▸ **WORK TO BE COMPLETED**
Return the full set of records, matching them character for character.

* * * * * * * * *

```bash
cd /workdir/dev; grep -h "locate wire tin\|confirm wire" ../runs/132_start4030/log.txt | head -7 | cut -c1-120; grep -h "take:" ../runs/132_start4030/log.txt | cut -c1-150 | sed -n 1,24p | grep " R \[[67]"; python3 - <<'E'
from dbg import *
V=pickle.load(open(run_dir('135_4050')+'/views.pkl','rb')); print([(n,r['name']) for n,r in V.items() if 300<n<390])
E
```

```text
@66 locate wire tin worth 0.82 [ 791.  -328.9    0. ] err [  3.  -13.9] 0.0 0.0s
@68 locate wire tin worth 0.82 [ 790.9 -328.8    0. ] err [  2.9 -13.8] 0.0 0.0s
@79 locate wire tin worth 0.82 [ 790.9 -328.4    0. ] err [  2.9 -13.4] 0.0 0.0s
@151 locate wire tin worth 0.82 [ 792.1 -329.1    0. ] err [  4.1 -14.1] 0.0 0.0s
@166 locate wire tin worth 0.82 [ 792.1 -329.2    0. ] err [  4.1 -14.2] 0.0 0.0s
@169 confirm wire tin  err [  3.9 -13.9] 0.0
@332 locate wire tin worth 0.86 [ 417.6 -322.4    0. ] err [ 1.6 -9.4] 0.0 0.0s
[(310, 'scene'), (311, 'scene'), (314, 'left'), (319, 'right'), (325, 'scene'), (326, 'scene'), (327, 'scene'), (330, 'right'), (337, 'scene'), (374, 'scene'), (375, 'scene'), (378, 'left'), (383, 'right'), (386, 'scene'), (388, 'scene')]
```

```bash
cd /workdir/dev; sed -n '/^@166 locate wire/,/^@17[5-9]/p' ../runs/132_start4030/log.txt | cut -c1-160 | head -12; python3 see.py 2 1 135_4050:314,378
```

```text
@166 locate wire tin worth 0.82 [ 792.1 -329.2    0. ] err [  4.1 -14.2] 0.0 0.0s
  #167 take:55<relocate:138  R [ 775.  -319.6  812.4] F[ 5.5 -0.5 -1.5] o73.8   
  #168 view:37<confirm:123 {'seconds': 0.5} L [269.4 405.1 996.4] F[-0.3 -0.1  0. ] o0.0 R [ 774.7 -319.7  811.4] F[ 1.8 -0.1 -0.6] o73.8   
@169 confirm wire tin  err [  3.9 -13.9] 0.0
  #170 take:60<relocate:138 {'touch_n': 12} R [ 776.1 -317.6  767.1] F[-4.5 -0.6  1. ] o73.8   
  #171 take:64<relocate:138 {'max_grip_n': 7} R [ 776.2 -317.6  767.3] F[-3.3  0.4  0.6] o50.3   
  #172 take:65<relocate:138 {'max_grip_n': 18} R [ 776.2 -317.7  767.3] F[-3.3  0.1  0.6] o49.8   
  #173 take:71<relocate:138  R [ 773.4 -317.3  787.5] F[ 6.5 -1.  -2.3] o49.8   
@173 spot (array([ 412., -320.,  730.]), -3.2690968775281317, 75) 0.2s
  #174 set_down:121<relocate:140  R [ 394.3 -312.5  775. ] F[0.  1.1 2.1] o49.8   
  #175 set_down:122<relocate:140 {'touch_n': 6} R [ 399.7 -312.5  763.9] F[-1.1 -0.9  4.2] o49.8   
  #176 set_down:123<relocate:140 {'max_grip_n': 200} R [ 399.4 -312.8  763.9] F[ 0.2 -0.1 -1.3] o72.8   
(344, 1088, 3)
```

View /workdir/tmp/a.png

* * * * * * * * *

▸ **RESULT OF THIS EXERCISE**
```bash
cd /workdir/dev; grep -h "locate wire tin\|confirm wire" ../runs/132_start4030/log.txt | head -7 | cut -c1-120; grep -h "take:" ../runs/132_start4030/log.txt | cut -c1-150 | sed -n 1,24p | grep " R \[[67]"; python3 - <<'E'
from dbg import *
V=pickle.load(open(run_dir('135_4050')+'/views.pkl','rb')); print([(n,r['name']) for n,r in V.items() if 300<n<390])
E
```

```text
@66 locate wire tin worth 0.82 [ 791.  -328.9    0. ] err [  3.  -13.9] 0.0 0.0s
@68 locate wire tin worth 0.82 [ 790.9 -328.8    0. ] err [  2.9 -13.8] 0.0 0.0s
@79 locate wire tin worth 0.82 [ 790.9 -328.4    0. ] err [  2.9 -13.4] 0.0 0.0s
@151 locate wire tin worth 0.82 [ 792.1 -329.1    0. ] err [  4.1 -14.1] 0.0 0.0s
@166 locate wire tin worth 0.82 [ 792.1 -329.2    0. ] err [  4.1 -14.2] 0.0 0.0s
@169 confirm wire tin  err [  3.9 -13.9] 0.0
@332 locate wire tin worth 0.86 [ 417.6 -322.4    0. ] err [ 1.6 -9.4] 0.0 0.0s
[(310, 'scene'), (311, 'scene'), (314, 'left'), (319, 'right'), (325, 'scene'), (326, 'scene'), (327, 'scene'), (330, 'right'), (337, 'scene'), (374, 'scene'), (375, 'scene'), (378, 'left'), (383, 'right'), (386, 'scene'), (388, 'scene')]
```

```bash
cd /workdir/dev; sed -n '/^@166 locate wire/,/^@17[5-9]/p' ../runs/132_start4030/log.txt | cut -c1-160 | head -12; python3 see.py 2 1 135_4050:314,378
```

```text
@166 locate wire tin worth 0.82 [ 792.1 -329.2    0. ] err [  4.1 -14.2] 0.0 0.0s
  #167 take:55<relocate:138  R [ 775.  -319.6  812.4] F[ 5.5 -0.5 -1.5] o73.8   
  #168 view:37<confirm:123 {'seconds': 0.5} L [269.4 405.1 996.4] F[-0.3 -0.1  0. ] o0.0 R [ 774.7 -319.7  811.4] F[ 1.8 -0.1 -0.6] o73.8   
@169 confirm wire tin  err [  3.9 -13.9] 0.0
  #170 take:60<relocate:138 {'touch_n': 12} R [ 776.1 -317.6  767.1] F[-4.5 -0.6  1. ] o73.8   
  #171 take:64<relocate:138 {'max_grip_n': 7} R [ 776.2 -317.6  767.3] F[-3.3  0.4  0.6] o50.3   
  #172 take:65<relocate:138 {'max_grip_n': 18} R [ 776.2 -317.7  767.3] F[-3.3  0.1  0.6] o49.8   
  #173 take:71<relocate:138  R [ 773.4 -317.3  787.5] F[ 6.5 -1.  -2.3] o49.8   
@173 spot (array([ 412., -320.,  730.]), -3.2690968775281317, 75) 0.2s
  #174 set_down:121<relocate:140  R [ 394.3 -312.5  775. ] F[0.  1.1 2.1] o49.8   
  #175 set_down:122<relocate:140 {'touch_n': 6} R [ 399.7 -312.5  763.9] F[-1.1 -0.9  4.2] o49.8   
  #176 set_down:123<relocate:140 {'max_grip_n': 200} R [ 399.4 -312.8  763.9] F[ 0.2 -0.1 -1.3] o72.8   
(344, 1088, 3)
```

View /workdir/tmp/a.png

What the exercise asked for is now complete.